So, you bought that painting half a year ago and you were quick to decide where to hang it; then why is it still standing on the floor leaning towards the wall?
And those new wooden panels you installed over a year ago, why haven’t they been painted yet?
And why didn’t you fix the gears on your bike? Or the creaky door hinge that bothers you so much?
These are examples of something that bugs you on a daily basis, but it doesn’t bug you enough to actually make you do something about it. Even though the amount of time and work you would have to invest is fairly small, you still don’t do it.
Then at some point – out of the blue – you overcome the obstacle and you fix ‘the bug’. It only takes you a couple of minutes, and then you’re done.

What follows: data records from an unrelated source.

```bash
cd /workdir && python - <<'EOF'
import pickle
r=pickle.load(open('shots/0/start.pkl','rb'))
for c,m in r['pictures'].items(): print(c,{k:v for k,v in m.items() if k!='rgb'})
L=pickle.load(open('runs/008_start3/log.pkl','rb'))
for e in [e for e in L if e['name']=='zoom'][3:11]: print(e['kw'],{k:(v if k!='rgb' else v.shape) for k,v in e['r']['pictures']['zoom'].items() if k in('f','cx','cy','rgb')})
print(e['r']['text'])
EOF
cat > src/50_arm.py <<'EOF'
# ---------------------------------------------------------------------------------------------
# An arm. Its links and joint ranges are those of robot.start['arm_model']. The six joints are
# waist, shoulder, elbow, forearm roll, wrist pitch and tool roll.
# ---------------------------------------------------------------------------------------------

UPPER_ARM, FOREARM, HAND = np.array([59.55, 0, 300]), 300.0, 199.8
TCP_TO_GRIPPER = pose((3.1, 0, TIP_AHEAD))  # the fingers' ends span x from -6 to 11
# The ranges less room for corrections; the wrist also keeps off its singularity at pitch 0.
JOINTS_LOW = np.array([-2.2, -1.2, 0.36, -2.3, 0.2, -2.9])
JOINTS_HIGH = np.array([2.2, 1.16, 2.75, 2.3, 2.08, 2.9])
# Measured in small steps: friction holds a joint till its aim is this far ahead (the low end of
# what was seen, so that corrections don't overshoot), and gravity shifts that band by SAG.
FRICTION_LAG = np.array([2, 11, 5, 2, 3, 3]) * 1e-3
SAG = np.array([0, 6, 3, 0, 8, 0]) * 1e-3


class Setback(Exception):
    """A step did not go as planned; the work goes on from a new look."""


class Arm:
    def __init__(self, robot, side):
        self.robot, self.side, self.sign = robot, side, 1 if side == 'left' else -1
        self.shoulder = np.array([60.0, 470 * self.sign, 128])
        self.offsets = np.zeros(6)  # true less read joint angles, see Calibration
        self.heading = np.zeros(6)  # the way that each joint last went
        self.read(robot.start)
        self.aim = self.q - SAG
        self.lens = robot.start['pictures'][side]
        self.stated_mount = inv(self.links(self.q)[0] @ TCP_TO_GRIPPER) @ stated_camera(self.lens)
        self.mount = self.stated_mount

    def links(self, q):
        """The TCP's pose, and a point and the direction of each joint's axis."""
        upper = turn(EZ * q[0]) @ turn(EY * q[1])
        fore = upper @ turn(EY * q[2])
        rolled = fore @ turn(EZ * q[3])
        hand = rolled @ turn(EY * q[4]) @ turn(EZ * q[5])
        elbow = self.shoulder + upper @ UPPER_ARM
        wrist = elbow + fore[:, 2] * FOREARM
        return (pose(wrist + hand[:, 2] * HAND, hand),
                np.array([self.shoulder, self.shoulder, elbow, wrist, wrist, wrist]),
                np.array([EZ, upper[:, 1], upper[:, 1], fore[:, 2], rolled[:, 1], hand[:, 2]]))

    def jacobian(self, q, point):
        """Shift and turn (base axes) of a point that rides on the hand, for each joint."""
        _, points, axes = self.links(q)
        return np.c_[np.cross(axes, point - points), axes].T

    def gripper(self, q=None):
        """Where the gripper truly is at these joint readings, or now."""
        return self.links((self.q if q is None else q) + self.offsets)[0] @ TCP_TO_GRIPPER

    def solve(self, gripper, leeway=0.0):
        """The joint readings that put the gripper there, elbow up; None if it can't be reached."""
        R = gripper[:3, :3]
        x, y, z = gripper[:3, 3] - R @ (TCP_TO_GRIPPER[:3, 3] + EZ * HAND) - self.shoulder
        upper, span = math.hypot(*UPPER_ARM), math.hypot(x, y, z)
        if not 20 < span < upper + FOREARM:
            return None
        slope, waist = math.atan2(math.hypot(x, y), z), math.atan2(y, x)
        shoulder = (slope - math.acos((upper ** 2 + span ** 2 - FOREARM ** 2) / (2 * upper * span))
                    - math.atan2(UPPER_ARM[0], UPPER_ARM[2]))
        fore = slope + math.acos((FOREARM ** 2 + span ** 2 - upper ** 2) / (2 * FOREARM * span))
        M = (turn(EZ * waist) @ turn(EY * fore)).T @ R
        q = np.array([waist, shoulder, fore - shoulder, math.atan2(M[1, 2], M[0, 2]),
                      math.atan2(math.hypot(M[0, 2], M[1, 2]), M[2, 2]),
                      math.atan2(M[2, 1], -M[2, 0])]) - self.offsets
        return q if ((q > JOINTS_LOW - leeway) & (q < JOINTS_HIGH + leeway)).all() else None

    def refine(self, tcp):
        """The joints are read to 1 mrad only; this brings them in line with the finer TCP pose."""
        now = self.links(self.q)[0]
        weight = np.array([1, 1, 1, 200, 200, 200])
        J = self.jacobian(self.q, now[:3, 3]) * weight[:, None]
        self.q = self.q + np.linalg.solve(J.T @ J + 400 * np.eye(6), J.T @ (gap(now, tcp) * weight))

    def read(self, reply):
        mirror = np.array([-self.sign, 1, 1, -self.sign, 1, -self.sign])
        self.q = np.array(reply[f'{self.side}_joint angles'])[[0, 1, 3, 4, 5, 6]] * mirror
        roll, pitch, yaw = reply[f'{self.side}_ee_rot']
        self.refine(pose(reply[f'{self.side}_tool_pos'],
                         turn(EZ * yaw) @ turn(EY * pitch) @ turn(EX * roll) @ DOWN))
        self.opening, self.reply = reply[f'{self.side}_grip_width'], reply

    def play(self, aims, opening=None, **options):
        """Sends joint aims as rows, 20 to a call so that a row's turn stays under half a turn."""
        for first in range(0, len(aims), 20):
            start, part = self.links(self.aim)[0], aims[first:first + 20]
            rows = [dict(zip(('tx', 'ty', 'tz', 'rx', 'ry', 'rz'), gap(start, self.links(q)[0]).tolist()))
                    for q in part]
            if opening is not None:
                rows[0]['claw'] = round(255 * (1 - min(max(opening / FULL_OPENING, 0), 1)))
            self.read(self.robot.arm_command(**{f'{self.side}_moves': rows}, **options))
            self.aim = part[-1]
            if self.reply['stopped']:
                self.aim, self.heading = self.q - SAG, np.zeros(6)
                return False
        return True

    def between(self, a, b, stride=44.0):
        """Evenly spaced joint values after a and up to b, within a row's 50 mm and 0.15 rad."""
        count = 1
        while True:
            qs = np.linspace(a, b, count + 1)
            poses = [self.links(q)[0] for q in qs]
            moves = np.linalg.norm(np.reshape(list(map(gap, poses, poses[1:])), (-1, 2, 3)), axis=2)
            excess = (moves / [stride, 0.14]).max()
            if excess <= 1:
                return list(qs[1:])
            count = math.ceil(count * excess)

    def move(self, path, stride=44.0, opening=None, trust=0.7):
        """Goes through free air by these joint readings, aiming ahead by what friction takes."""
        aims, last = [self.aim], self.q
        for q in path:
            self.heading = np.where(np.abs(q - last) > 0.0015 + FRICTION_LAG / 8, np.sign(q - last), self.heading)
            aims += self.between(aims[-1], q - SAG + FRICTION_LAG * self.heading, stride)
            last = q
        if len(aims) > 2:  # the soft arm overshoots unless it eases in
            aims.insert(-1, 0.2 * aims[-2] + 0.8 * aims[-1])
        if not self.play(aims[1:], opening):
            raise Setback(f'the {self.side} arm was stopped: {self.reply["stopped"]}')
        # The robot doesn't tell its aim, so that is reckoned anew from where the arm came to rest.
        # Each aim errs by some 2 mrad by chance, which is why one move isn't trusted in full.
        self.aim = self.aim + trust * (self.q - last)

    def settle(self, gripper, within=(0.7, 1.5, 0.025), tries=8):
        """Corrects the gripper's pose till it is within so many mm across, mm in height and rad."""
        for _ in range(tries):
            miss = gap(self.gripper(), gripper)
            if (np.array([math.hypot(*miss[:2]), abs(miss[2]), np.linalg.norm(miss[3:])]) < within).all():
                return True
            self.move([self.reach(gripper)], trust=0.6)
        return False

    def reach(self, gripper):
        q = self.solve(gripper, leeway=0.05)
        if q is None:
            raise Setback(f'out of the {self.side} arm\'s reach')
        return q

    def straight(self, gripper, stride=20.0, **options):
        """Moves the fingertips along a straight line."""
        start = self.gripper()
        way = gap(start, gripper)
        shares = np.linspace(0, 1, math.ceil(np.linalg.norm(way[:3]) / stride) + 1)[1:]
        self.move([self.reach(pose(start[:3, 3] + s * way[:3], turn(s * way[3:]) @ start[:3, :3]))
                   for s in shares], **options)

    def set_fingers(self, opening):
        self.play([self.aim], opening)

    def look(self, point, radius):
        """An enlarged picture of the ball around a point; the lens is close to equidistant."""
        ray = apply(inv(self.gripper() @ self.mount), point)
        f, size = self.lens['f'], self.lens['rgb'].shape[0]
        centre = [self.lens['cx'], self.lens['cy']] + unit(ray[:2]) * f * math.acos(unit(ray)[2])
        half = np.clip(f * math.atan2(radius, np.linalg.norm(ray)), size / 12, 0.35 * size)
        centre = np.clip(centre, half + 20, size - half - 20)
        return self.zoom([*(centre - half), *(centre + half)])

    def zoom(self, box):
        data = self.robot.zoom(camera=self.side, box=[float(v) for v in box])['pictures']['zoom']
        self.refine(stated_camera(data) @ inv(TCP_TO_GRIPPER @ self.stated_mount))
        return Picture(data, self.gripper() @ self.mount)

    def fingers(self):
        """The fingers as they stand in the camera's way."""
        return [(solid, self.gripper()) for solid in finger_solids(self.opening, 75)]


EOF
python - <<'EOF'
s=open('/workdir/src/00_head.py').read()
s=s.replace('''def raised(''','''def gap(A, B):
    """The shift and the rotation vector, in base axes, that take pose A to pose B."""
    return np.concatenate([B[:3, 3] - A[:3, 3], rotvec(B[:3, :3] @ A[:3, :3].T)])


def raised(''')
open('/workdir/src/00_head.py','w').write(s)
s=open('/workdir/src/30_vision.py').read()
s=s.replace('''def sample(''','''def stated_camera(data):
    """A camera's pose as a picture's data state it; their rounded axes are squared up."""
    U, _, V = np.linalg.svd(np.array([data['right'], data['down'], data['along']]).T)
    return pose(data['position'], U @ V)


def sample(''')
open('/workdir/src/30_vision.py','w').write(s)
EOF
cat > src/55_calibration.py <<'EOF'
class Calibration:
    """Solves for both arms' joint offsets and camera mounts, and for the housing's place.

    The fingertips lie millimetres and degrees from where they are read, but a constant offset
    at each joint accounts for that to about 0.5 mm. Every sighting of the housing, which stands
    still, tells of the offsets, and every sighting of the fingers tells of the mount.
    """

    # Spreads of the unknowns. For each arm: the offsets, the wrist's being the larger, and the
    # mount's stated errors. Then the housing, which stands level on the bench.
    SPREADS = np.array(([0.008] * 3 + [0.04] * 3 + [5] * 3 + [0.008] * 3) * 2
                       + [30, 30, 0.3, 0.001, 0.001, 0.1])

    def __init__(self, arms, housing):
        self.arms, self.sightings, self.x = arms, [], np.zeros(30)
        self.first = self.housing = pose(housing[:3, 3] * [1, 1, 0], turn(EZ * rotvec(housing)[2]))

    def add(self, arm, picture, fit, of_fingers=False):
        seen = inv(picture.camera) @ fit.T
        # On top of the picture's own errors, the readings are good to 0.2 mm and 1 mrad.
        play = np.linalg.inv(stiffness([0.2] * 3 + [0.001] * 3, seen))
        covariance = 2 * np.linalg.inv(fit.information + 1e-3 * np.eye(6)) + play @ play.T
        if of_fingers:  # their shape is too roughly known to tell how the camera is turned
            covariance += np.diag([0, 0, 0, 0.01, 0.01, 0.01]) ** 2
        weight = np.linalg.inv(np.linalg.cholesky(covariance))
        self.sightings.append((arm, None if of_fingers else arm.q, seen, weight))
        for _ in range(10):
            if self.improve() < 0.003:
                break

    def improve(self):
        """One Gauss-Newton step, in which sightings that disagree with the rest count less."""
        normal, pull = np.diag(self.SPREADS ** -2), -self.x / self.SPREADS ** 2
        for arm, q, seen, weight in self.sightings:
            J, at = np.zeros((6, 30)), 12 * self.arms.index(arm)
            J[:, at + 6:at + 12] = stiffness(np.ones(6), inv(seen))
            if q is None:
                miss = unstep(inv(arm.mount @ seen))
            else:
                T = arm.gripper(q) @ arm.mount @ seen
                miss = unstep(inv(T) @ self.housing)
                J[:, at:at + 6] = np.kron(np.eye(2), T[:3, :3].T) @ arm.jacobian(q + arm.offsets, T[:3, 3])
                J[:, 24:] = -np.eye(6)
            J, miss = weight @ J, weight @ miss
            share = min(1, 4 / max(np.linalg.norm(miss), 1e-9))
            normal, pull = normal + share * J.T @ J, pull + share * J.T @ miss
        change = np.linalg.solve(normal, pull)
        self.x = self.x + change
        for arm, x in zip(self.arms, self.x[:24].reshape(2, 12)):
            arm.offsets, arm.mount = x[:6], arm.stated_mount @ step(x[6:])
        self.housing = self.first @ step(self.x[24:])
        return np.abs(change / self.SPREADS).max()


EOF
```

Bug fixed.
This point is called ‘The Bug Factor’:
[WORK/TIME] << [IRRITATION/BUG] x [THE BUG FACTOR]
It is – in other words – a point in space and time where the irritation (or ‘bugginess’) is so much bigger than the work and time you have to invest (by the factor of ‘bug’) that it seems reasonable to fix the bug. Since irritation builds over time, the bug factor also tells you how long you can expect a bug to remain unfixed.
Right, so how is this tranferred to product design? Not in any way particularly. But it’s strikingly often that you find yourself using a product that bugs you A LOT. Whether it’s a wine opener, a stereo, a printer, a hair dryer etc. you’re often never quite happy. Something bugs you. But – and this is the important part – it doesn’t bug you so much that you go out and replace the product! The product is, in other words, kept below ‘the bug factor’.
Now, a lot of companies actually meassure their products by this: they know they haven’t created a great product, in fact it’s barely good enough, but it’s below ‘the bug factor’ so they know that the consumers wont go out and replace it after they’ve bought it (and they will buy it thanks to all the marketing they’ve sacrificed on the product).
This is a consequence of rushed design processes and rushed go-to-market strategies – all of which is believed by a lot of people to be neccessary in order to make money and be succesfull.
Luckily not all companies think like this, and this is why it’s possible to find and buy bug free products.
More product design companies should make products that don’t bug us at all. They should make honest products that don’t pretend to be something they aren’t, that are easy to interpret and are easy to use. And they should make sure that this was the company backbone.